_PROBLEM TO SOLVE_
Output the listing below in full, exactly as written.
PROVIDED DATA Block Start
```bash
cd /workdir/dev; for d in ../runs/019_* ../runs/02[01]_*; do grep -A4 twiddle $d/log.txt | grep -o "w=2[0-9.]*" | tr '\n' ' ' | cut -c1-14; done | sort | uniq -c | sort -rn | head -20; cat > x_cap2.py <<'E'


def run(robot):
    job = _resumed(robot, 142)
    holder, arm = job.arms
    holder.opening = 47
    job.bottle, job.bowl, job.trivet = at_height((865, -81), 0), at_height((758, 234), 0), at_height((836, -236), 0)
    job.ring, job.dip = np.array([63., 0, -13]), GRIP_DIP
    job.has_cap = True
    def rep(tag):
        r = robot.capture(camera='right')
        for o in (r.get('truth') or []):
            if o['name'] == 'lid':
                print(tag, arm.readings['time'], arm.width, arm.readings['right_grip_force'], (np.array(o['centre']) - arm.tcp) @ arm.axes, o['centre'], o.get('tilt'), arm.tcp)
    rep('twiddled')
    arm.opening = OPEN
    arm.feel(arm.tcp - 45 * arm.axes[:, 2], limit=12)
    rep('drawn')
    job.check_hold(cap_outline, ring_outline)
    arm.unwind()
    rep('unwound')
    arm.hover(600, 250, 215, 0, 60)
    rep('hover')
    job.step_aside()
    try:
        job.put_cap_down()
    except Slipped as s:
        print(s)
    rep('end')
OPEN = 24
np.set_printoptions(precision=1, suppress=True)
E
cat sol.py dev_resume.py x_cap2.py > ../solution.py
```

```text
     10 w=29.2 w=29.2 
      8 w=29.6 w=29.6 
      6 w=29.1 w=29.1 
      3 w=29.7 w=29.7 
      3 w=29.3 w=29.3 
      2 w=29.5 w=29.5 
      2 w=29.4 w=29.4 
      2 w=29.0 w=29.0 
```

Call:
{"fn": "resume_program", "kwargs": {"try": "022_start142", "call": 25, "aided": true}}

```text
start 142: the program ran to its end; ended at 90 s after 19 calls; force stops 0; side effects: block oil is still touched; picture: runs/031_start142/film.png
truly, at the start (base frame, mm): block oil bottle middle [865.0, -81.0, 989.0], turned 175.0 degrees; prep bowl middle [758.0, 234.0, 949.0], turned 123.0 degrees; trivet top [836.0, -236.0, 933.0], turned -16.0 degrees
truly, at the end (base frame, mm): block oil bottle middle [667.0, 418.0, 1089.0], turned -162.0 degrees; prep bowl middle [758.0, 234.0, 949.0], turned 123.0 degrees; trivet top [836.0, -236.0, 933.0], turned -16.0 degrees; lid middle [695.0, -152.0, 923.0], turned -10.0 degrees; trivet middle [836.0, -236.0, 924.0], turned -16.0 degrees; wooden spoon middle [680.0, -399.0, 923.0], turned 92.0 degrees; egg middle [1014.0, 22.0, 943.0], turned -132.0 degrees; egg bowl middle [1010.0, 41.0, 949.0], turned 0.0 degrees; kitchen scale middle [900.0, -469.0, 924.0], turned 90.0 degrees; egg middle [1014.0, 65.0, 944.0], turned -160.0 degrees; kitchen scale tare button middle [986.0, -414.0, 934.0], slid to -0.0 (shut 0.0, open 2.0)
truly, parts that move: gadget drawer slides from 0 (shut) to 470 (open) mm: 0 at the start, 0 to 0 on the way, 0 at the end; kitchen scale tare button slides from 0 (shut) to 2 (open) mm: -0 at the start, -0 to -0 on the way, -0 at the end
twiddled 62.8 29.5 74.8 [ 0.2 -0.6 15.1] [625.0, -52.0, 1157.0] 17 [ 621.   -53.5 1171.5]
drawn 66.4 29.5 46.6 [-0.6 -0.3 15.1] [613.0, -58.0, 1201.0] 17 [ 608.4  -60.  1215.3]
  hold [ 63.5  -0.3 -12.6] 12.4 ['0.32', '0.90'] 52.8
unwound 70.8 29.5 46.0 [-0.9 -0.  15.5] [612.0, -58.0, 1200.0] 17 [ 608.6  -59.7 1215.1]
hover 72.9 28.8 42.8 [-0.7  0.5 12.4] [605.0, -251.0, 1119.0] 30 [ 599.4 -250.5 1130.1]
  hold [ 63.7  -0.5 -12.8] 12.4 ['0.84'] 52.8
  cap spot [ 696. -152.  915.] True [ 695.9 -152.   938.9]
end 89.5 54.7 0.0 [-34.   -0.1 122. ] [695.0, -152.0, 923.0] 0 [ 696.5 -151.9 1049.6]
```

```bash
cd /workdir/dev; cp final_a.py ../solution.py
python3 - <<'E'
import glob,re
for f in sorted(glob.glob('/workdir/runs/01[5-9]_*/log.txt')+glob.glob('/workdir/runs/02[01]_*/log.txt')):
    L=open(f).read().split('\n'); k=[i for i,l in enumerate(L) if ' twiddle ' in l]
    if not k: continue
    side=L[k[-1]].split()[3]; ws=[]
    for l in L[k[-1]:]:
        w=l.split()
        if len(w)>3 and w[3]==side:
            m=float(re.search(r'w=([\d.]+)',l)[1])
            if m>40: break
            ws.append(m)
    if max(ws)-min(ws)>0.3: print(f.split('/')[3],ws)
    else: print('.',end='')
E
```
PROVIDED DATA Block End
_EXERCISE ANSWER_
```bash
cd /workdir/dev; for d in ../runs/019_* ../runs/02[01]_*; do grep -A4 twiddle $d/log.txt | grep -o "w=2[0-9.]*" | tr '\n' ' ' | cut -c1-14; done | sort | uniq -c | sort -rn | head -20; cat > x_cap2.py <<'E'


def run(robot):
    job = _resumed(robot, 142)
    holder, arm = job.arms
    holder.opening = 47
    job.bottle, job.bowl, job.trivet = at_height((865, -81), 0), at_height((758, 234), 0), at_height((836, -236), 0)
    job.ring, job.dip = np.array([63., 0, -13]), GRIP_DIP
    job.has_cap = True
    def rep(tag):
        r = robot.capture(camera='right')
        for o in (r.get('truth') or []):
            if o['name'] == 'lid':
                print(tag, arm.readings['time'], arm.width, arm.readings['right_grip_force'], (np.array(o['centre']) - arm.tcp) @ arm.axes, o['centre'], o.get('tilt'), arm.tcp)
    rep('twiddled')
    arm.opening = OPEN
    arm.feel(arm.tcp - 45 * arm.axes[:, 2], limit=12)
    rep('drawn')
    job.check_hold(cap_outline, ring_outline)
    arm.unwind()
    rep('unwound')
    arm.hover(600, 250, 215, 0, 60)
    rep('hover')
    job.step_aside()
    try:
        job.put_cap_down()
    except Slipped as s:
        print(s)
    rep('end')
OPEN = 24
np.set_printoptions(precision=1, suppress=True)
E
cat sol.py dev_resume.py x_cap2.py > ../solution.py
```

```text
     10 w=29.2 w=29.2 
      8 w=29.6 w=29.6 
      6 w=29.1 w=29.1 
      3 w=29.7 w=29.7 
      3 w=29.3 w=29.3 
      2 w=29.5 w=29.5 
      2 w=29.4 w=29.4 
      2 w=29.0 w=29.0 
```

Call:
{"fn": "resume_program", "kwargs": {"try": "022_start142", "call": 25, "aided": true}}

```text
start 142: the program ran to its end; ended at 90 s after 19 calls; force stops 0; side effects: block oil is still touched; picture: runs/031_start142/film.png
truly, at the start (base frame, mm): block oil bottle middle [865.0, -81.0, 989.0], turned 175.0 degrees; prep bowl middle [758.0, 234.0, 949.0], turned 123.0 degrees; trivet top [836.0, -236.0, 933.0], turned -16.0 degrees
truly, at the end (base frame, mm): block oil bottle middle [667.0, 418.0, 1089.0], turned -162.0 degrees; prep bowl middle [758.0, 234.0, 949.0], turned 123.0 degrees; trivet top [836.0, -236.0, 933.0], turned -16.0 degrees; lid middle [695.0, -152.0, 923.0], turned -10.0 degrees; trivet middle [836.0, -236.0, 924.0], turned -16.0 degrees; wooden spoon middle [680.0, -399.0, 923.0], turned 92.0 degrees; egg middle [1014.0, 22.0, 943.0], turned -132.0 degrees; egg bowl middle [1010.0, 41.0, 949.0], turned 0.0 degrees; kitchen scale middle [900.0, -469.0, 924.0], turned 90.0 degrees; egg middle [1014.0, 65.0, 944.0], turned -160.0 degrees; kitchen scale tare button middle [986.0, -414.0, 934.0], slid to -0.0 (shut 0.0, open 2.0)
truly, parts that move: gadget drawer slides from 0 (shut) to 470 (open) mm: 0 at the start, 0 to 0 on the way, 0 at the end; kitchen scale tare button slides from 0 (shut) to 2 (open) mm: -0 at the start, -0 to -0 on the way, -0 at the end
twiddled 62.8 29.5 74.8 [ 0.2 -0.6 15.1] [625.0, -52.0, 1157.0] 17 [ 621.   -53.5 1171.5]
drawn 66.4 29.5 46.6 [-0.6 -0.3 15.1] [613.0, -58.0, 1201.0] 17 [ 608.4  -60.  1215.3]
  hold [ 63.5  -0.3 -12.6] 12.4 ['0.32', '0.90'] 52.8
unwound 70.8 29.5 46.0 [-0.9 -0.  15.5] [612.0, -58.0, 1200.0] 17 [ 608.6  -59.7 1215.1]
hover 72.9 28.8 42.8 [-0.7  0.5 12.4] [605.0, -251.0, 1119.0] 30 [ 599.4 -250.5 1130.1]
  hold [ 63.7  -0.5 -12.8] 12.4 ['0.84'] 52.8
  cap spot [ 696. -152.  915.] True [ 695.9 -152.   938.9]
end 89.5 54.7 0.0 [-34.   -0.1 122. ] [695.0, -152.0, 923.0] 0 [ 696.5 -151.9 1049.6]
```

```bash
cd /workdir/dev; cp final_a.py ../solution.py
python3 - <<'E'
import glob,re
for f in sorted(glob.glob('/workdir/runs/01[5-9]_*/log.txt')+glob.glob('/workdir/runs/02[01]_*/log.txt')):
    L=open(f).read().split('\n'); k=[i for i,l in enumerate(L) if ' twiddle ' in l]
    if not k: continue
    side=L[k[-1]].split()[3]; ws=[]
    for l in L[k[-1]:]:
        w=l.split()
        if len(w)>3 and w[3]==side:
            m=float(re.search(r'w=([\d.]+)',l)[1])
            if m>40: break
            ws.append(m)
    if max(ws)-min(ws)>0.3: print(f.split('/')[3],ws)
    else: print('.',end='')
E
```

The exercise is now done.